Dearest of Comrades:-

Hurrah for everything!

This outburst is the result of a number of things that seem to be brewing of their own accord, and I begin to see clearly a few things that were formerly dark. Anyway, I'm a very lucky devil, so long as I have a vision and one wonderful friend - not to mention several very excellent friends and all the rest that blesses me.

I have just gotten back from a little run in Nebraska. Mostly very successful. At last I appeared at Kearny Normal! Can you believe it? The Kiwannis Club out there put me on, and I had that huge auditorium cram-jammed with people. It was grapes, I can tell you. There were two thousand in the crowd, and they were like mice for nearly two hours, except when I'd stop and give them a chance to let me quit. I enclose the newspaper report, which you may return. What pleased me was the fact that it was the Kearney Normal! Ouch! Well, I loved the crowd before I said a word to it, and some people afterward said they could feel "it" all over the house. I did not ask what "it" might be. I think I know, for I could feel "it" going out of me all the time.

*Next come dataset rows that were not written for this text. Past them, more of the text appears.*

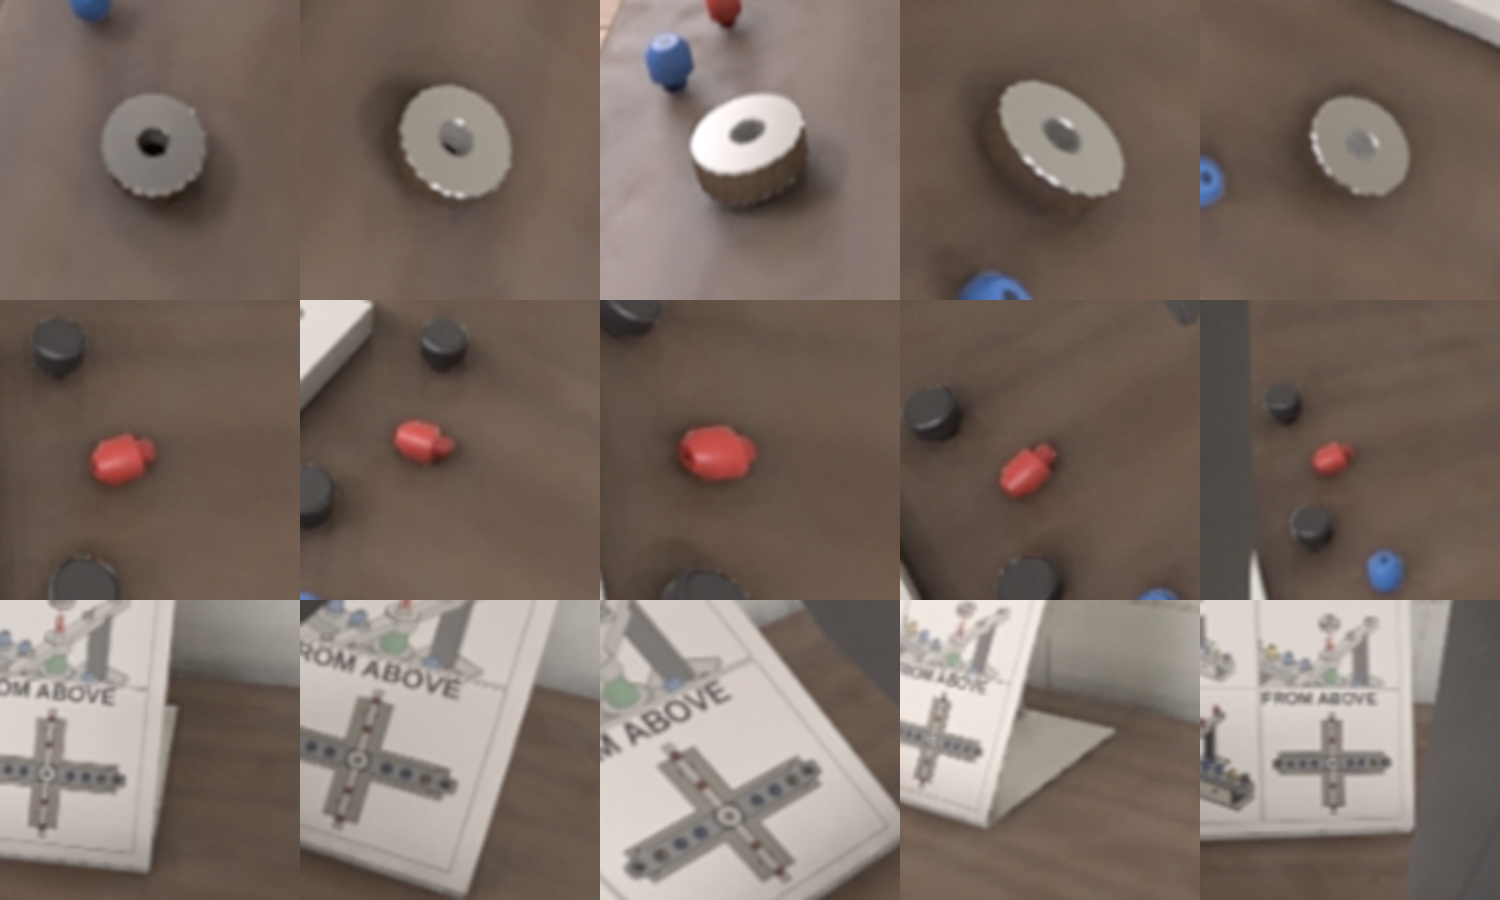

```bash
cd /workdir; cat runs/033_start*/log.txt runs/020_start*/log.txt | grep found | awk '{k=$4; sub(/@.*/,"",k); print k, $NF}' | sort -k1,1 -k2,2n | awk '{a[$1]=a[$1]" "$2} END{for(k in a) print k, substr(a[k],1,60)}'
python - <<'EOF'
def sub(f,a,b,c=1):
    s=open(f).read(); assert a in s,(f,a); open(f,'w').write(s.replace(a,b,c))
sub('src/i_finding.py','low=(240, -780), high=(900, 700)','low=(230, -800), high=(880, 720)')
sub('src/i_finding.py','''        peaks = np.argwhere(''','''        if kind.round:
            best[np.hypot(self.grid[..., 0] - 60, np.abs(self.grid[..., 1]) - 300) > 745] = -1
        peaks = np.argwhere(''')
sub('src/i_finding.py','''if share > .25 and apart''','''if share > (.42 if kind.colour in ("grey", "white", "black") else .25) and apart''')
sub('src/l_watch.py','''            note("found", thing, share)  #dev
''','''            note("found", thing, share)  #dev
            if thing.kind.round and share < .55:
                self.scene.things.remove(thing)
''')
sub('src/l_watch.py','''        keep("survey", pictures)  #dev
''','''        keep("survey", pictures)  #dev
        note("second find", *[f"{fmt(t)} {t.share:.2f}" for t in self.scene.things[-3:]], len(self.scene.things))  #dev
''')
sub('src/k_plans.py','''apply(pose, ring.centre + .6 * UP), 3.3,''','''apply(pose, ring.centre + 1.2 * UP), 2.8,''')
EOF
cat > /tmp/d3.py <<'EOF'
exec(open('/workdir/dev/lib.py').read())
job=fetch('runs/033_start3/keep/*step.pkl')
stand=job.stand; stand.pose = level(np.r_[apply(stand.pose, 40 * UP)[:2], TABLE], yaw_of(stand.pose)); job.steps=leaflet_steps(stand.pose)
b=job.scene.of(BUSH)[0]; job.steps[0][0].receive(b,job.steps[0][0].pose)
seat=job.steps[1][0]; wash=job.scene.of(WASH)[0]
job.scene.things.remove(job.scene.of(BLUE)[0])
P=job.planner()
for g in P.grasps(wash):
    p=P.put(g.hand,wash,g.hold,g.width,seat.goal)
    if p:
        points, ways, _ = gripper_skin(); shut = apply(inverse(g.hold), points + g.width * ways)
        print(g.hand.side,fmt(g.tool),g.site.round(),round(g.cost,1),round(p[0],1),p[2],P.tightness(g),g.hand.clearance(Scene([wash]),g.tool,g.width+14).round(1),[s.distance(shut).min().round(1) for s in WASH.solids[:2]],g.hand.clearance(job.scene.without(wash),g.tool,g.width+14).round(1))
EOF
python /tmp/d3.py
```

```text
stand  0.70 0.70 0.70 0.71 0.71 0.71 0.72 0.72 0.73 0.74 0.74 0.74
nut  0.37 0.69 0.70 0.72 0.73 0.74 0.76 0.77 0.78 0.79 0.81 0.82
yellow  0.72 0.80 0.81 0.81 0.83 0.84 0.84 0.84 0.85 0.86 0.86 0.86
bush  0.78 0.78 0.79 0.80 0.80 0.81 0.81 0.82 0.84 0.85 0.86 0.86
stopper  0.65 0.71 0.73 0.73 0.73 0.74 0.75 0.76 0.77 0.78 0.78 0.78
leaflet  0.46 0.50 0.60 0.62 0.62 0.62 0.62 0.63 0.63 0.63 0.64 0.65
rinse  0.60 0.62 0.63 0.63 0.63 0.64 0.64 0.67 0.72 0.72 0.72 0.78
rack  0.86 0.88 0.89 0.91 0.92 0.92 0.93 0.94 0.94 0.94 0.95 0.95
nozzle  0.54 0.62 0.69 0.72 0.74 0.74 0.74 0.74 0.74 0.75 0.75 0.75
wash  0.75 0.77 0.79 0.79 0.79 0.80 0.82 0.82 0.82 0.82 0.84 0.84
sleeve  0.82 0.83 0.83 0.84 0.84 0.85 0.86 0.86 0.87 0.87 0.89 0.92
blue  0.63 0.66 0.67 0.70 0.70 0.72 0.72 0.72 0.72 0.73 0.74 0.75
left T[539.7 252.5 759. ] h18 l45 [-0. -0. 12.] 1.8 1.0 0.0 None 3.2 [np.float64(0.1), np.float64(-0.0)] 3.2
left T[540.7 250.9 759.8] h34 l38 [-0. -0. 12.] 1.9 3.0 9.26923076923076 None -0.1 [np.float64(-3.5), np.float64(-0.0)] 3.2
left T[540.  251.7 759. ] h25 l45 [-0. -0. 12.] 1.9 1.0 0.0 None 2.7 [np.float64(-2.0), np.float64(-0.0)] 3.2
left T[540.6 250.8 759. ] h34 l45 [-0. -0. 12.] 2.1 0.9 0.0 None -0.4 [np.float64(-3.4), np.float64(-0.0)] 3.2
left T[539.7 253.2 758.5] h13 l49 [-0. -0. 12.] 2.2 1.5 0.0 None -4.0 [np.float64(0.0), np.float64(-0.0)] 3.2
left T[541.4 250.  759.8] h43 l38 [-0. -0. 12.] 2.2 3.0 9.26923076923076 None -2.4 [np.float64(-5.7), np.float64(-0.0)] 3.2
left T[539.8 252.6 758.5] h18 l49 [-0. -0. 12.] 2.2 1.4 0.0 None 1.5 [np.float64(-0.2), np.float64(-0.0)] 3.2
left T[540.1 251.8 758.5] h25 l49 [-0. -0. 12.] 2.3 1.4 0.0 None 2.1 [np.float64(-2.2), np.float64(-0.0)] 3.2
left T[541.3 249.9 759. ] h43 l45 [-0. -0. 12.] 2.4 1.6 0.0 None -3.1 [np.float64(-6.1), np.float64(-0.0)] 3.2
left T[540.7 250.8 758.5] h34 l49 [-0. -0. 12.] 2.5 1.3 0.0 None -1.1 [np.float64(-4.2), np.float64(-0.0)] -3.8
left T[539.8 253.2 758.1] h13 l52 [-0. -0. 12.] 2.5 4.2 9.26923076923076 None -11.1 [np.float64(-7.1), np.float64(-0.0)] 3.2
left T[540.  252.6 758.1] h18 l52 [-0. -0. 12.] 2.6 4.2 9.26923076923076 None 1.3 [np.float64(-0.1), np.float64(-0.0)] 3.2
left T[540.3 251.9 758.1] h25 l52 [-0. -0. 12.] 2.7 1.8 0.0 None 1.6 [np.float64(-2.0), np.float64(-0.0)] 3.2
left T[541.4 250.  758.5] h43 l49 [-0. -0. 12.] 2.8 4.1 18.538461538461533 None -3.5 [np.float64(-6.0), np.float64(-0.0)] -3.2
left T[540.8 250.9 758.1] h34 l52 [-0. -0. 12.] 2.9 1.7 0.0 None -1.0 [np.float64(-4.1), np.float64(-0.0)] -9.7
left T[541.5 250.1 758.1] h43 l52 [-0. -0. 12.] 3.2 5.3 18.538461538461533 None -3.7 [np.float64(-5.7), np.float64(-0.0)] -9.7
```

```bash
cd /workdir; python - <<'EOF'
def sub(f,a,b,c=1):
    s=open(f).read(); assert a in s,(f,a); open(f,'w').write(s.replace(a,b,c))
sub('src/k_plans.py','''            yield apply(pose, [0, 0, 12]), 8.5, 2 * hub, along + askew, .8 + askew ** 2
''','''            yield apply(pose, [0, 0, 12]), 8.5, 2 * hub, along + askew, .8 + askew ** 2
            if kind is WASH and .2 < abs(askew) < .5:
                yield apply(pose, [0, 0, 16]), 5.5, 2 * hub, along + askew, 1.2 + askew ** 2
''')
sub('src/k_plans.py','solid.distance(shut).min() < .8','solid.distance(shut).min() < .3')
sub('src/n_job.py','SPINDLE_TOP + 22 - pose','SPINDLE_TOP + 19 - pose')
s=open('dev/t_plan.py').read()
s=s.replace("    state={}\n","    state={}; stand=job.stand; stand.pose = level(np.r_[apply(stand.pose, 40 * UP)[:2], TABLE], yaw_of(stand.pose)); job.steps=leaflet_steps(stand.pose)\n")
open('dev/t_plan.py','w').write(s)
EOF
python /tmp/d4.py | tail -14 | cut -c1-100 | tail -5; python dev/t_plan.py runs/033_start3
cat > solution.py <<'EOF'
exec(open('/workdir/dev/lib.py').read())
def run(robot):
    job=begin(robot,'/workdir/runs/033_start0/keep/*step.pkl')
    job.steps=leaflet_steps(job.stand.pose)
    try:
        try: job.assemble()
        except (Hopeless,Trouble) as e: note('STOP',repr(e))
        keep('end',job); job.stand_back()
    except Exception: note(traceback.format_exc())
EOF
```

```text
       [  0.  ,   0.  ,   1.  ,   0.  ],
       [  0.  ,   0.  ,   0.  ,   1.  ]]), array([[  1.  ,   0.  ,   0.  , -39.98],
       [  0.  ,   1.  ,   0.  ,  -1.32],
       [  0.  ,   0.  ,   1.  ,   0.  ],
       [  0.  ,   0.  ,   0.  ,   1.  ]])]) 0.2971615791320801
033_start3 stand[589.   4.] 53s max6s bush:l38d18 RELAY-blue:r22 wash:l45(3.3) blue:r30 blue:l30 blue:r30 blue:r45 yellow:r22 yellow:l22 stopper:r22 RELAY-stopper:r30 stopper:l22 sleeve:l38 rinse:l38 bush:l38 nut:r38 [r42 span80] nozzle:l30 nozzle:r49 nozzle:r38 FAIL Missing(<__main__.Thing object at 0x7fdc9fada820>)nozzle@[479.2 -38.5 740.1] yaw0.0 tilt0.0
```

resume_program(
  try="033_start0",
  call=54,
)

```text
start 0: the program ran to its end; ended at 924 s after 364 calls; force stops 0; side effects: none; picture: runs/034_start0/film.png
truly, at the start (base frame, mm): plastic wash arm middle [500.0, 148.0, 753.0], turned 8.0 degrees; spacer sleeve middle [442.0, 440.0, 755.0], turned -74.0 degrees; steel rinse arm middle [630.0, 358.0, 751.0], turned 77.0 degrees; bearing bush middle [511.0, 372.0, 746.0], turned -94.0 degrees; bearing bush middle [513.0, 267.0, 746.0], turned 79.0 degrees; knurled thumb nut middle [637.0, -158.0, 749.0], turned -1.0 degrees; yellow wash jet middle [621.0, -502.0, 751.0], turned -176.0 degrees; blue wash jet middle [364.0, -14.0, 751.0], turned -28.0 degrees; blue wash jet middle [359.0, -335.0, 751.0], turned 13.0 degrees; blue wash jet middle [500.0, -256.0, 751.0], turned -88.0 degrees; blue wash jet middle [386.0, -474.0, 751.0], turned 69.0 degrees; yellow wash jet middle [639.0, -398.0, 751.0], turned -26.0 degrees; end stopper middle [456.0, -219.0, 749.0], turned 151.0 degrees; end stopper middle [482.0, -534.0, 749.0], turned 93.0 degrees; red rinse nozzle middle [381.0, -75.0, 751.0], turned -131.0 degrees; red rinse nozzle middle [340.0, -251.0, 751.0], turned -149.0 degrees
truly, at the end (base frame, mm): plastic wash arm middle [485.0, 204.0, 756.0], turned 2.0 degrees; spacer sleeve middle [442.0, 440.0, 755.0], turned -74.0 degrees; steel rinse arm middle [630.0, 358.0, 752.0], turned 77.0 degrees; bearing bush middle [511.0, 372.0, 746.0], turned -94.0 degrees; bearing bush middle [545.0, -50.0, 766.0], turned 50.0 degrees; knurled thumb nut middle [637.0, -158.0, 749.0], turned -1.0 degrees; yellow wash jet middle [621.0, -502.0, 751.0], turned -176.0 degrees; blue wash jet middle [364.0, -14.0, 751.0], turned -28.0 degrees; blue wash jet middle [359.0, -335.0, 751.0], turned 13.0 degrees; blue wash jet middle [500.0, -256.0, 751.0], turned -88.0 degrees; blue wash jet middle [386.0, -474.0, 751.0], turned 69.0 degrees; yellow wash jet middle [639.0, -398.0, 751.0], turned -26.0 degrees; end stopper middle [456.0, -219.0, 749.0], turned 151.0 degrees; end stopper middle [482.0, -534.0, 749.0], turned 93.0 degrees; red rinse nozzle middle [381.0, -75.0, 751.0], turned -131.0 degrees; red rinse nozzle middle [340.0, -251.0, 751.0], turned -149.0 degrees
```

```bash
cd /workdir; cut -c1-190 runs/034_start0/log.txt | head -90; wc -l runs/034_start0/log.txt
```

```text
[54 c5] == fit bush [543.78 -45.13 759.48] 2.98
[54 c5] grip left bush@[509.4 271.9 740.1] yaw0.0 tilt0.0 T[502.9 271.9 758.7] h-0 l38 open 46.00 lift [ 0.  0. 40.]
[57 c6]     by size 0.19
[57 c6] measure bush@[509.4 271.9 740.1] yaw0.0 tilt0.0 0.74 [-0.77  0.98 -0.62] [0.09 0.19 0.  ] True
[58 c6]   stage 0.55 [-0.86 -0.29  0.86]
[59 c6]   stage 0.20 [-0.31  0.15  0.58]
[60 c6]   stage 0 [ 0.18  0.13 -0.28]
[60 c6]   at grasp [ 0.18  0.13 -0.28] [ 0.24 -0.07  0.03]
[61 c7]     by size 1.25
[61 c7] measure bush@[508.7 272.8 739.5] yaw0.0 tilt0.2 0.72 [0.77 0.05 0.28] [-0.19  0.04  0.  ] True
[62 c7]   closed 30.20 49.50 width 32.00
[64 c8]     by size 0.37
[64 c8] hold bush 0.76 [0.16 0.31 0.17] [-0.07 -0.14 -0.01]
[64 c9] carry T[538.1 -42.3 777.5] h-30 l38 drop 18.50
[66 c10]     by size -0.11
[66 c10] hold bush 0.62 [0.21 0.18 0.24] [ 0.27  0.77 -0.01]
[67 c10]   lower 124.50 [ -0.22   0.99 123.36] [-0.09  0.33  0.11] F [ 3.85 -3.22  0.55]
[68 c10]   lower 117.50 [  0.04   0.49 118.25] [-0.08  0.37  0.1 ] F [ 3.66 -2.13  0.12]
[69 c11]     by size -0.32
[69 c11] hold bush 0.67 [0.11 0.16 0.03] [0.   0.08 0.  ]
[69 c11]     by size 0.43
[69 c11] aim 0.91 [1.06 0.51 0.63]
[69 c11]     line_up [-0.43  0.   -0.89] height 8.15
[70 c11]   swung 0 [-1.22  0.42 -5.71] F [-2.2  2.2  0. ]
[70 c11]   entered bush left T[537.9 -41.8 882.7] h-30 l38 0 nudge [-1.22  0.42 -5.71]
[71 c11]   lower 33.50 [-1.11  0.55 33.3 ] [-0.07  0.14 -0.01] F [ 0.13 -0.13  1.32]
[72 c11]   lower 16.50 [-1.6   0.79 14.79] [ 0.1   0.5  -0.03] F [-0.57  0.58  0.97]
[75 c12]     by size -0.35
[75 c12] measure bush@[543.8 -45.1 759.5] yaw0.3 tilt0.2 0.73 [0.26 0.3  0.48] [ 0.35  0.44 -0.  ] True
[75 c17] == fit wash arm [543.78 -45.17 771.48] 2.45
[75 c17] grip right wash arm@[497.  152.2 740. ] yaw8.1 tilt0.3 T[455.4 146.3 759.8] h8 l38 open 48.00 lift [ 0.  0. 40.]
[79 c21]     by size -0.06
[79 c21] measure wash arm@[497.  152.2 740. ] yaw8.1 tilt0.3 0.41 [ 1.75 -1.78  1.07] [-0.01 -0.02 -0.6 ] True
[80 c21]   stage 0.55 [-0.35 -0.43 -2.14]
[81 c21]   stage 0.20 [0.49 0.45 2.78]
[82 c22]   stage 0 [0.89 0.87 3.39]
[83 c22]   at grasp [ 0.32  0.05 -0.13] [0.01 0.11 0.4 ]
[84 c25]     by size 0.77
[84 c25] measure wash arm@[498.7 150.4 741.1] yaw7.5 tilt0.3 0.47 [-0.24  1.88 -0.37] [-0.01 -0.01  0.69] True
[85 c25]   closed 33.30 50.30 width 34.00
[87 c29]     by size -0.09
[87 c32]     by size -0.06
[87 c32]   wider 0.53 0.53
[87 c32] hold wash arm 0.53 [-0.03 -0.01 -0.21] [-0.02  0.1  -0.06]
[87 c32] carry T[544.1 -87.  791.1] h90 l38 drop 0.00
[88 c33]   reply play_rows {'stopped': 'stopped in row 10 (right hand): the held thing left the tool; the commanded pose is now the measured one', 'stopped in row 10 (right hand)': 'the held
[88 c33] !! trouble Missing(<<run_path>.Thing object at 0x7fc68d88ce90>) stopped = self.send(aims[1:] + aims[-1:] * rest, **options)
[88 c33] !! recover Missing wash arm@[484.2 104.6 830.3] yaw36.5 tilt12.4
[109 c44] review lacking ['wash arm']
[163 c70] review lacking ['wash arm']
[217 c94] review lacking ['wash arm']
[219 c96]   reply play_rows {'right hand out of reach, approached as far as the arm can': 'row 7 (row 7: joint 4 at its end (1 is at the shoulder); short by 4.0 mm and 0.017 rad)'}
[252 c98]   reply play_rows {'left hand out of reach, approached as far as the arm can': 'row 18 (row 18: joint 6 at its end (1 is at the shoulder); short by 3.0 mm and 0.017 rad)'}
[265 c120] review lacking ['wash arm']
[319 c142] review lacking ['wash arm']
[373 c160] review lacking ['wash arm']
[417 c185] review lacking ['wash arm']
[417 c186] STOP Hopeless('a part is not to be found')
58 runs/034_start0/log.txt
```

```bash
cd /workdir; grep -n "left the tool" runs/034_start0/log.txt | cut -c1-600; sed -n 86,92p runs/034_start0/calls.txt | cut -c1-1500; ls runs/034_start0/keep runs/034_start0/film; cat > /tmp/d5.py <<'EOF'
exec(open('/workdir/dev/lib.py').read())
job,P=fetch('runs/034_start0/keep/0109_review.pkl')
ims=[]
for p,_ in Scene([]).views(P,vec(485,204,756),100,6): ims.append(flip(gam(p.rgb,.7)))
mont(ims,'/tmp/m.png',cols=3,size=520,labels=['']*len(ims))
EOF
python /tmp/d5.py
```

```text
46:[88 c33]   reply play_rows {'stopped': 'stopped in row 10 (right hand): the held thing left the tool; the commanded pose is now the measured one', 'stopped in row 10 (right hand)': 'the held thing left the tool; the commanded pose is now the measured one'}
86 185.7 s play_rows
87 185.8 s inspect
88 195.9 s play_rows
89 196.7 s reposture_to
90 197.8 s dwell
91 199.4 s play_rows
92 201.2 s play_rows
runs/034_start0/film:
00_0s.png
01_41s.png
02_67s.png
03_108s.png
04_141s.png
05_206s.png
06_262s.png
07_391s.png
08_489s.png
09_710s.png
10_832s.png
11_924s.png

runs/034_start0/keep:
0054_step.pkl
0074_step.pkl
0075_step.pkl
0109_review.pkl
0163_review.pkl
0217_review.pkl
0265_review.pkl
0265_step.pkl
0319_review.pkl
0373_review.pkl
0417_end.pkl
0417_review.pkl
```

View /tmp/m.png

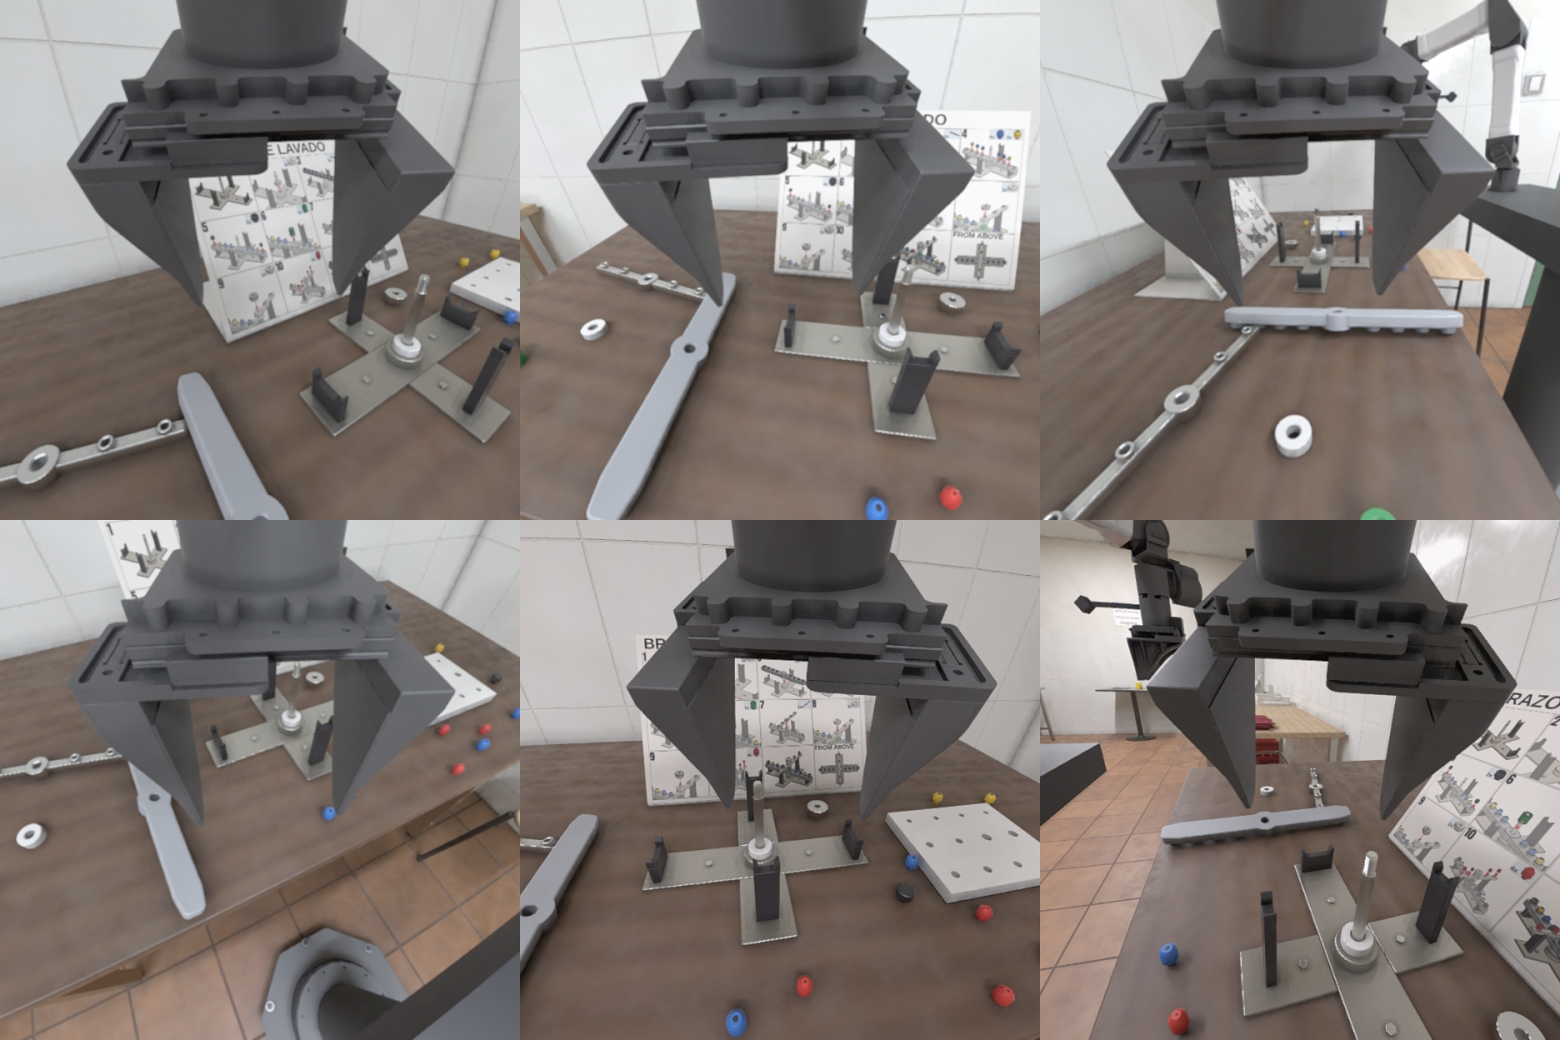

Here's a deuce of a note! William Rose Benet, the poet and one of Sat. Review editors, said in a recent review, which has not yet reached me, that POETIC VALUES deserves the Nobel Prize. Well, it doesn't, of course, but I'm glad Benet liked the book. Certainly we are not acquainted, and I have no gang affiliations in New York.

Guiterman, in Outlook, you may remember, said the WARS should have the Pulitzer prize. This last I believe, for good reasons; but I'm not really caring about it. It' s only value would be to convince those whose opinions are valueless that the WARS is a worth effort. Who cares to convince those people?

I am more and more impressed with the possibilities in your new version of Neihardt, Man and Poet, and in your proposition to go on the road awhile for Macmillans. Comrade, I wish we were nearer ready for what they may be ahead of us. But then, there will be time for anything worthy, and we want nothing else.

Within six months I may be either tied up with a chain of newspapers, writing a page of literary comment, or I may be balled up with the University. Anyway, there are those two movements going now. The latter has to do with an independent department. It's a quiet movement, which I am not in any way favoring. In fact, I've said to those who approached me that I was not in the least interested, which is true. What comes will come, and I'll somehow know what to do with what comes.

And I love you, Comrade!

Tomorrow I must spout at the Southwestern State Normal at Springfield. It's a big school, and I suppose I'll have a mob.

I wish I could feel your hand.


Jno.
Putnams of N.Y. are advertising for a 1st edition of the Bundle. Have you a copy to sell?!! My extra is not for sale.
From Box 255, Branson, Missouri.
Newport [?]T214 Jan 2 [?] 1925

United State[s Postage?] 2 Cen[ts 2?]

Dr. Julius T. House, New River State College, Montgomery, West Virginia.